Sisi buruknya, ketika perajin besar sepi pembeli maka perajin kecil ikut terdampak. Ada yang sudah menyatakan mati total. Ada yang berada di ambang batas, entah nanti bisa bangkit atau ikut mati.
Di sisi lain, tangan-tangan kreatif mulai bergerak. Di antaranya adalah Bapak Mujiyono. Beliau memilih tetap produksi meski dalam jumlah sedikit.
"Untuk stok, Mbak. Besok dijual kalau corona sudah hilang," ucap beliau.
Selain itu, Pak Mujiyono juga semakin rajin mempromosikan wayang kulit lewat secara online, baik melalui marketplace maupun social media dan grup chat. Hasilnya terbilang bagus, karyawan tetap bisa mendapat upah dan tidak dirumahkan.
Sisa lembaran kulit yang masih bersih juga disisihkan. Nantinya akan dijual kemudian dibuat barang kerajinan lain atau krecek (rambak). Beliau percaya bahwa selalu ada jalan untuk orang yang mau berusaha.
Dengan demikian, sesama pelaku bisnis perlu optimis, inovatif, dan mau melakukan kerja sama.

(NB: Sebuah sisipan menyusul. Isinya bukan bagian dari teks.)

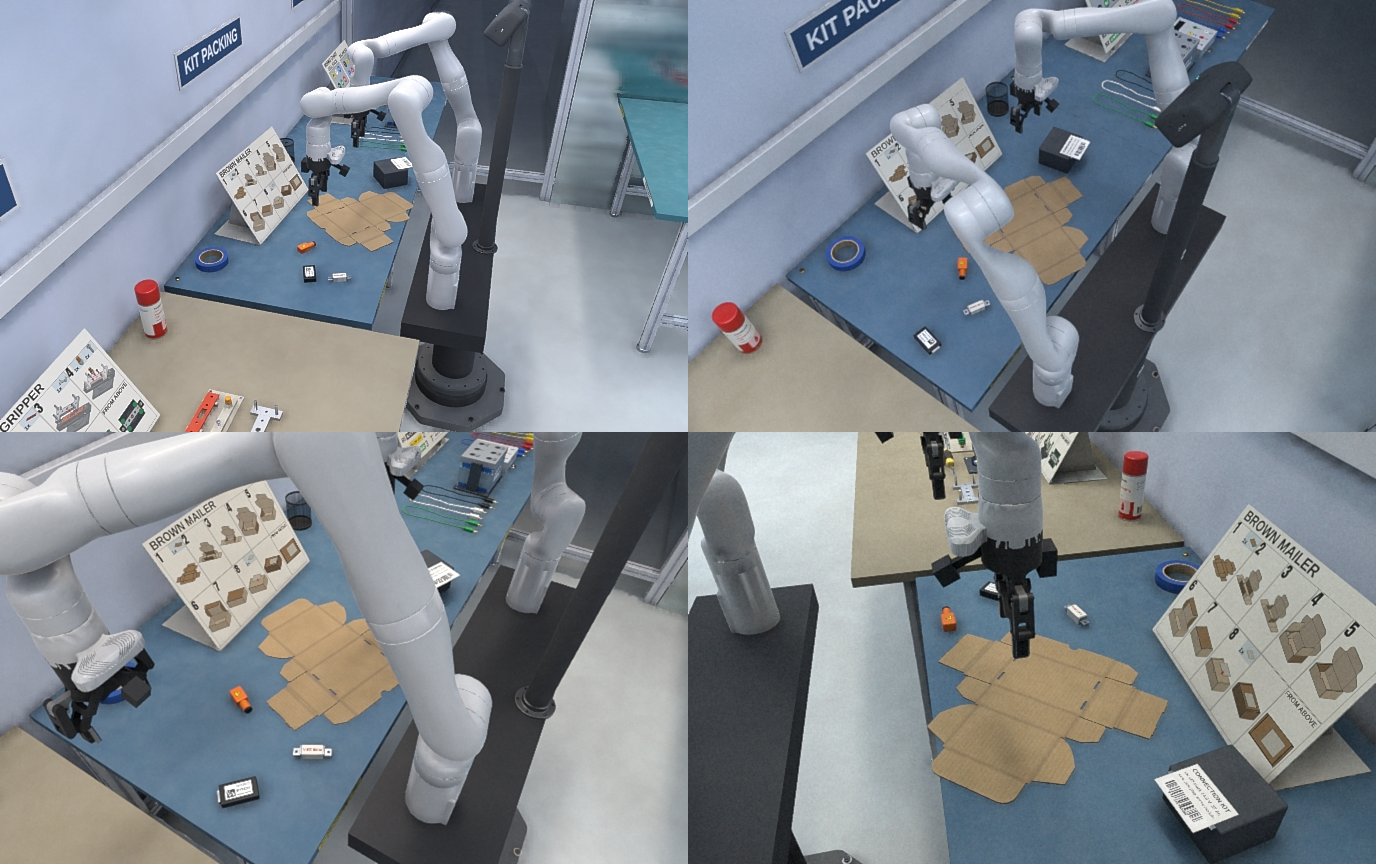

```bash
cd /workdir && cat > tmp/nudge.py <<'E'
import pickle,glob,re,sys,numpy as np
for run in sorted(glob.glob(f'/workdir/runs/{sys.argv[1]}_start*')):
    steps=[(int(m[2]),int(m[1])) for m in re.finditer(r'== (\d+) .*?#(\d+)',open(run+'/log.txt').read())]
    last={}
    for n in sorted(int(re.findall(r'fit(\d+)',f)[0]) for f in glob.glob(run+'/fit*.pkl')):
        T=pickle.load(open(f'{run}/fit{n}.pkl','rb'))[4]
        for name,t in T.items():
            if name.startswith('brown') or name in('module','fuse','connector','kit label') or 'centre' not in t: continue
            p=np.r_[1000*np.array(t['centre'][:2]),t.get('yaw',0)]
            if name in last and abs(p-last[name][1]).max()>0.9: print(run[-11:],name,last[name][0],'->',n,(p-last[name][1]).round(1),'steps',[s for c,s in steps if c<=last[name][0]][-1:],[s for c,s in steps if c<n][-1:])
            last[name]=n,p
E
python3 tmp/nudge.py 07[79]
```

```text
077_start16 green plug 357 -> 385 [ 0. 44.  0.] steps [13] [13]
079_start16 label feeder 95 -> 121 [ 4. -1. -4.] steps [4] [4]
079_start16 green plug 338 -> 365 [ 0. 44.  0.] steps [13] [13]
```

Contoh konkrit sesuai latar di atas, misalnya produsen krecek dengan perajin wayang.
"Yang akan bertahan hidup bukanlah spesies yang paling kuat dan pintar, tetapi yang paling mampu beradaptasi"Â ---Charles Darwin
Kolaborasi Keduanya
Berangkat dari sana, pekerja terdampak PHK atau potong gaji bisa mulai menjalankan bisnis. Tujuannya bukan sekadar mengisi pendapatan yang berkurang. Lebih dari itu, bisa membantu memenuhi kebutuhan tetangga.
Tak salah jika kita bergerak menambah jumlah UMKM lokal. Sesuai kondisi saat ini, kuliner memiliki pangsa pasar yang luas. Bagaimana pun keadaan suatu ekosistem, makanan adalah kebutuhan pokok.
Pandemi sekaligus liburan kuliah dimanfaatkan oleh adikku sebagai ajang belajar mikro bisnis. Dia dan seorang kawannya memasarkan kebutuhan makanan dan bumbu dapur secara online.